"Neymar cresceu numa bolha onde disseram aquilo que ele queria ouvir", diz psicólogo
Especialista em esporte coloca em debate a saúde mental do craque brasileiro após desabafo polêmico

SBT Sports
15/10/2021 às 08:00 • Atualizado 08/12/2023 às 18:09
O recente desabafo de Neymar sobre a possibilidade de disputar sua última Copa do Mundo em 2022 gerou um debate sobre a saúde mental dos atletas e colocou em destaque a pressão sofrida por grandes astros do esporte. Em contato com a reportagem do SBT Sports, o psicólogo João Ricardo Cozac, presidente da Associação Paulista de Psicologia no Esporte, afirmou que o brasileiro terá de fortalecer o seu lado emocional para não encerrar a carreira de forma precoce.
"Ame ou odeie, temos de falar sobre Neymar. Minha opinião, à distância, é a de que o atleta cresceu envolto a uma bolha de algumas pessoas e familiares que sempre disseram aquilo que ele queria ouvir, afastando-se ao máximo de uma espécie de 'mundo cruel' que insiste em criticá-lo", disse Cozac.
"É impossível passar a vida (pessoal e profissional) inteira dentro dessa bolha. Uma hora ela estoura. E com Neymar, estourou. Neymar aparentemente viveu uma relação muito estreita com o pai, com os parças, com os 10 ou 12 amigos próximos. Hoje, diante do mundo, o atleta parece não acreditar que pode superar esse 'susto' que demonstra sentir ao se expor de forma mais livre nos campos da bola e da vida", afirma o psicólogo.
Segundo o profissional, Neymar deve buscar apoio e reconhecer que aos 29 anos "é uma idade muito pequena para se pensar em aposentadoria no futebol". "É preciso saber que há pessoas que te idolatram e, outras, nem tanto. Para retomar a energia, alegria e motivação em sua carreira, será absolutamente necessário que o atleta se fortaleça psicológica e emocionalmente. Somente assim, saberá de suas possibilidades de uma forma global".
"Da mesma forma, é importante que o atleta respeite seus limites e, se decidir encerrar sua carreira de forma precoce, será uma decisão pessoal e de acordo com a compreensão de suas possibilidades e motivação de se manter nos gramados de todo o mundo", pontua.

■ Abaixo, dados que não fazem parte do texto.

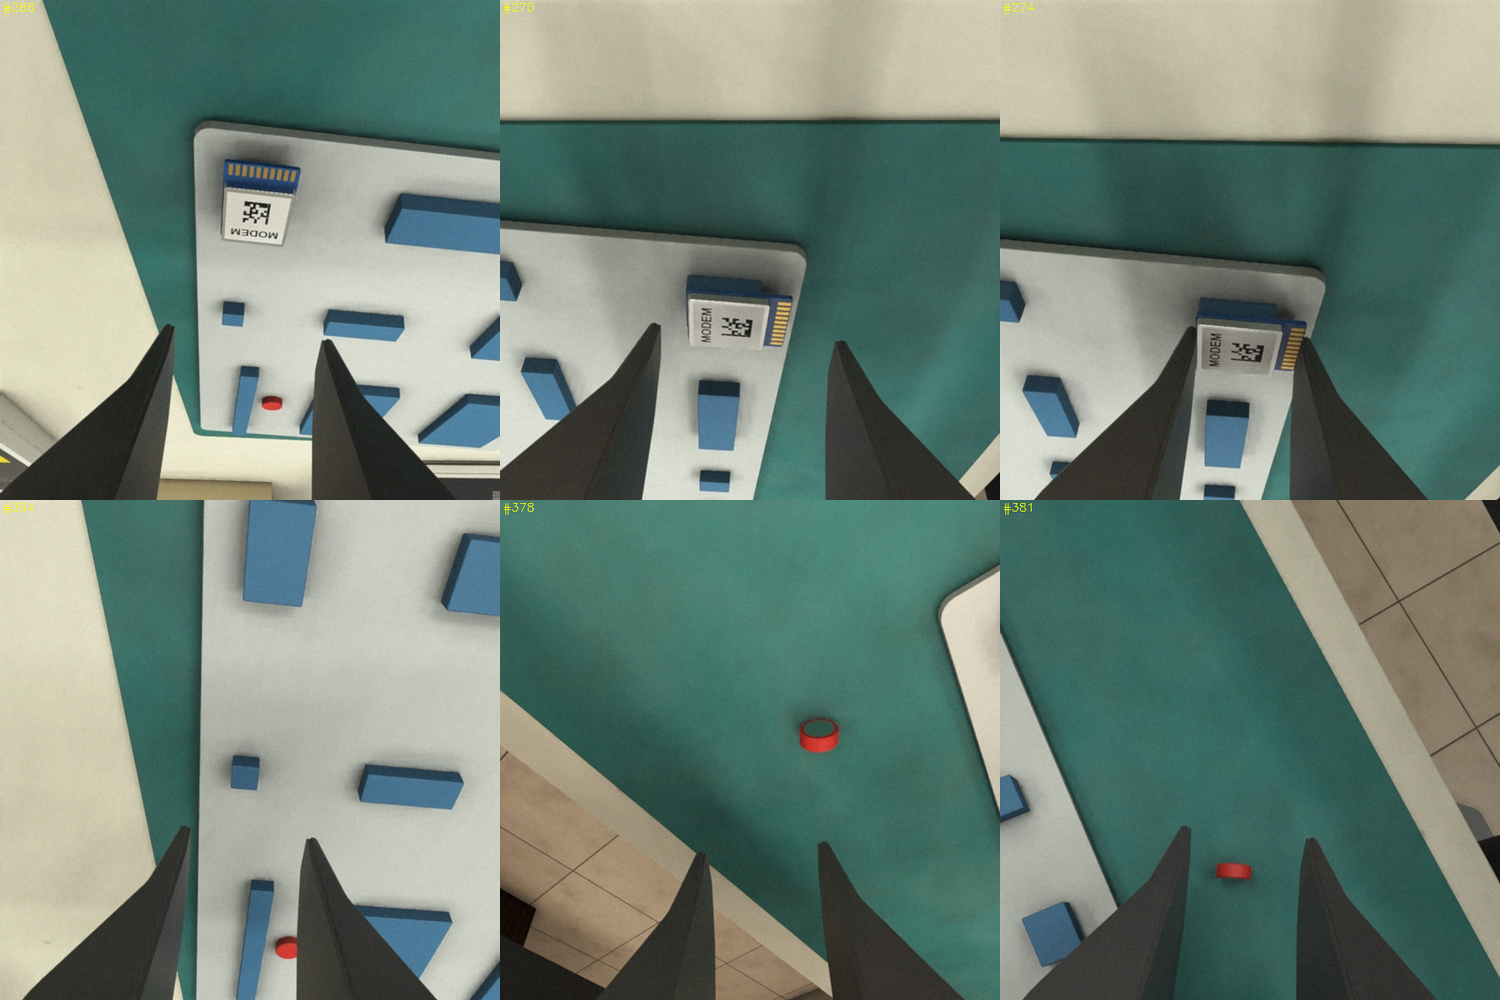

A reportagem entrou em contato com a CBF e a entidade informou que atualmente não existe um setor para cuidar da saúde mental dos atletas da seleção, mas a importância do tema é reconhecida pelo técnico Tite.
Cozac relembra que o técnico Tite já havia declarado que a seleção brasileira não teria tempo suficiente para desenvolver um trabalho com psicólogos em sua comissão técnica, mas um acompanhamento contínuo traria grandes benefícios aos jogadores. Ele cita como exemplo a seleção da Alemanha, que conta com um psicólogo do esporte há mais de 15 anos. O profissional atende os atletas de maneira online quando eles estão em seus respectivos clubes.
"Por aqui, desde 1950, quando houve aquela derrota para o Uruguai na decisão do Mundial, vários cronistas relatam a fragilidade emocional dos nossos atletas. E não por menos. Basta lembrarmos a crise nervosa de Ronaldo às vésperas da decisão contra a França, em 98. E o que dizer do 7 a 1 sofrido pela seleção brasileira contra a Alemanha, em 2014?", questiona Cozac.
"A CBF reconhece, muitas vezes, a ocorrência de demandas psicológicas com a equipe principal. No entanto, insiste em não dar o passo adiante na direção da construção de um departamento de psicologia presente e atuante durante toda a temporada. Em vez disso, opta por contratar palestrantes de outras áreas entendendo que, dessa forma, ajudará na motivação da equipe", prossegue.
"Infelizmente, a cultura do povo brasileiro associa os trabalhos psicológicos com 'loucura' ou sinônimo de 'fragilidade'. Pouco se conhece ainda acerca das técnicas modernas, recursos e tecnologia para aprimorar a concentração, reduzir ansiedade e aprimorar o equilíbrio psicoemocional dos atletas. Essa tecnologia já é utilizada em grandes equipes e seleções pelo mundo", finaliza.